All these political stands, which effectively dump class struggle for socialism in favour of class collaboration, became included in the final Cominform resolution on “The Defence of Peace and the Struggle against the Warmongers”. As for the other resolution on “Working-Class Unity and the Tasks of the Communist and Workers’ Parties”, this was unanimously approved on the basis on Togliatti’s report on the subject: similar revisionist and right-wing stuff calling for “peace, bread and democratic liberties”! The third approved resolution dealt with “The Communist Party of Yugoslavia in the Power of Murderers and Spies”.

Extract 6
THE SPEECH BY V. CHERVENKOV (BULGARIAN DELEGATION) AT THE THIRD CONFERENCE (17 November 1949).

NS:
Directs a sharp criticism to Kostov who now becomes the scapegoat for former Bulgarian attempts to detatch, together with Tito, the country from the anti-imperialist, democratic camp (namely, the USSR) and to prevent the consistent advancement towards socialism in Bulgaria.

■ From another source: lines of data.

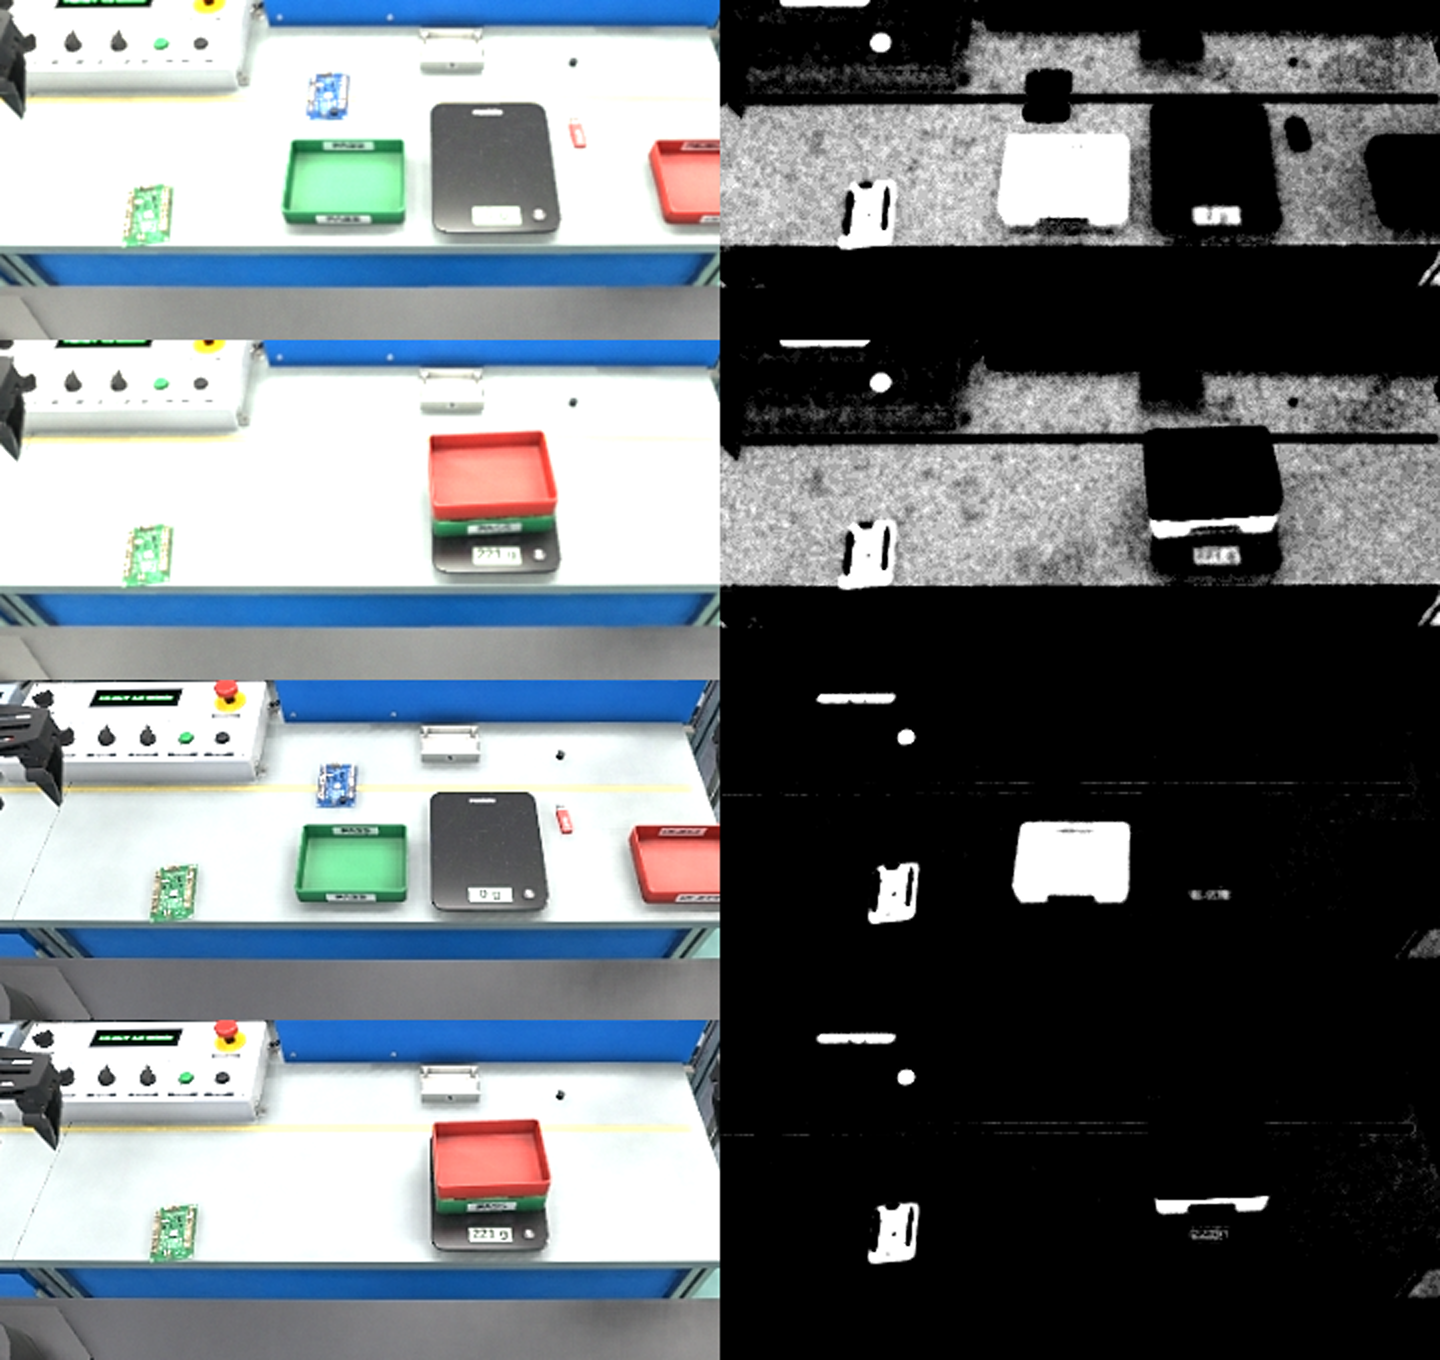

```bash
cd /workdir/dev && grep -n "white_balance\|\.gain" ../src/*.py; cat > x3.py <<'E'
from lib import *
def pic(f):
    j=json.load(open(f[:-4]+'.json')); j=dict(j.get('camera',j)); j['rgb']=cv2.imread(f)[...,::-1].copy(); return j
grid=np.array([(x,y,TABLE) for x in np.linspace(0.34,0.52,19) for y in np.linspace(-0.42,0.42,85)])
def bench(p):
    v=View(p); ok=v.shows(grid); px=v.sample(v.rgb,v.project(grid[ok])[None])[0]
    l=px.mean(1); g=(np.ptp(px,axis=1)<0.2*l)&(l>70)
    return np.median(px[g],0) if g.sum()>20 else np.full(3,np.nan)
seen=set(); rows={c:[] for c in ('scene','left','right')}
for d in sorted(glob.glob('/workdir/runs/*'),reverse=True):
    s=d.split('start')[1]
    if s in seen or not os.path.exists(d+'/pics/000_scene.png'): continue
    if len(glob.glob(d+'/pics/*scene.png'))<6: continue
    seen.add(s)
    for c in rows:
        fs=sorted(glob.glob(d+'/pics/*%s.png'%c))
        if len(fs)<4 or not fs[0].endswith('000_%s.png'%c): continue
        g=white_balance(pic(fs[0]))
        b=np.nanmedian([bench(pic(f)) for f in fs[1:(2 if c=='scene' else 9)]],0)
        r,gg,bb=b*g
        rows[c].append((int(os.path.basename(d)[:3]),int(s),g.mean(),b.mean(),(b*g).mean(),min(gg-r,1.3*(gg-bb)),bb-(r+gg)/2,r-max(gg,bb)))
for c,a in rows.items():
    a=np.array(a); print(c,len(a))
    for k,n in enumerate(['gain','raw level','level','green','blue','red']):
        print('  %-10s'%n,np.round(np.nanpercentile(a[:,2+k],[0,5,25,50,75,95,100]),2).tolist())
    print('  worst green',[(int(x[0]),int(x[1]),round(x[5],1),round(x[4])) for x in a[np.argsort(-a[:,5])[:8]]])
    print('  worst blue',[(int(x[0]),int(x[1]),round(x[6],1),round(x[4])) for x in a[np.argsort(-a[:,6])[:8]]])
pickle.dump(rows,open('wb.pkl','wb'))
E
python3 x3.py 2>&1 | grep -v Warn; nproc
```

As for Dimitrov’s role in preventing the transition from the first stage of the anti-fascist, democratic revolution to the second, socialist stage, see “Alliance (Marxist-Leninist), n. 12, January 1995 (“Georgii Dimitrov and the Bulgarian Communist Party”).

Kostov was to be executed in December, while Dimitrov had died in July. It was also widely known that they had both coordinated Bulgarian policies towards the USSR and Yugoslavia during the forties. According to Chervenkov, Bulgaria had been able to strengthen its socialist foundations and fight nationalistic deviations only thanks to the Soviet Communist Party and Stalin, who is referred to as the “direct teacher and leader” of the Bulgarian people. Not even a passing reference is made to Dimitrov in Chervenkov’s whole report.

EXTRACT 7:
THE SPEECH BY V. POPTOMOV (BULGARIAN DELEGATION) AT THE THIRD CONFERENCE (18 November 1949);

NS:
Deals with the condemnation of Yugoslav revisionism. I have only selected a few quotations referring to the Balkan federation proposals. Not even in this report is mention made to Dimitrov. In fact, the Bulgarian delegates’ speeches at the third Cominform Conference do imply Dimitrov’s serious responsabilities for right-wing errors which had occurred in the international communist movement and in Bulgaria. From these proceedings, as well, Marxist-Leninists can hardly draw the conclusion that Dimitrov had been an outstanding and consistent Communist fighter during his lifetime.

THE EXTRACTED DOCUMENTS

1. FROM THE REPORT BY A. A. ZHDANOV (SOVIET DELEGATION) “ON THE INTERNATIONAL SITUATION” AT THE FIRST CONFERENCE (25 September 1947) (pp. 219, 227,229,251):

“…The new democratic power in Yugoslavia, Bulgaria, Romania, Poland, Czechoslovakia, Hungary and Albania, supported by the mass of the people, has proved capable of carrying through in a very short time progressive democratic changes…a new type of state was created – the People’s Republic, in which power belongs to the people, large-scale industry, transport and the banks belong to the state, and the leding force is a bloc of all the classes of the population who work, headed by the working class. As a consequence, the peoples of these countries have not only been delivered from the clutches of imperialism, they have laid the basis for transition to the path of socialist development…The aim of this [anti-imperialist and democratic] camp is to fight against the threat of new wars and imperilalist expansion, to consolidate democracy and to uproot what remains of fascism…All the forces of the anti-imperialist and anti-fascist camp have rallied to the task of ensuring a just and democratic peace. This is the soil on which the friendly cooperation of the USSR with the democratic countries on all questions of foreign policy has grown and strengthened. These countries, and in the first place, the countries of new democracy – Yugoslavia, Poland, Czechosiovakia, Albania – which played an important part in the war of liberation against fascism, together with Bulgaria, Romania, Hungary and, to some extent, Finland, which have joined the anti-fascist front, have all become in the post-war period staunch fighters for peace and democracy, for their own freedom and independence against all attempts by the USA and Britain to reverse the trend of their development and drag them back under the imperialist yoke…The Communists must be the leading force in drawing all anti-fascist, freedom-loving elements into struggle against the new American expansionist plans for subjugating Europe…A special task falls to the Communist Parties of France, Italy, Britain and other countries. They must take up the banner of defence of the national independence and sovereignty of their countries…”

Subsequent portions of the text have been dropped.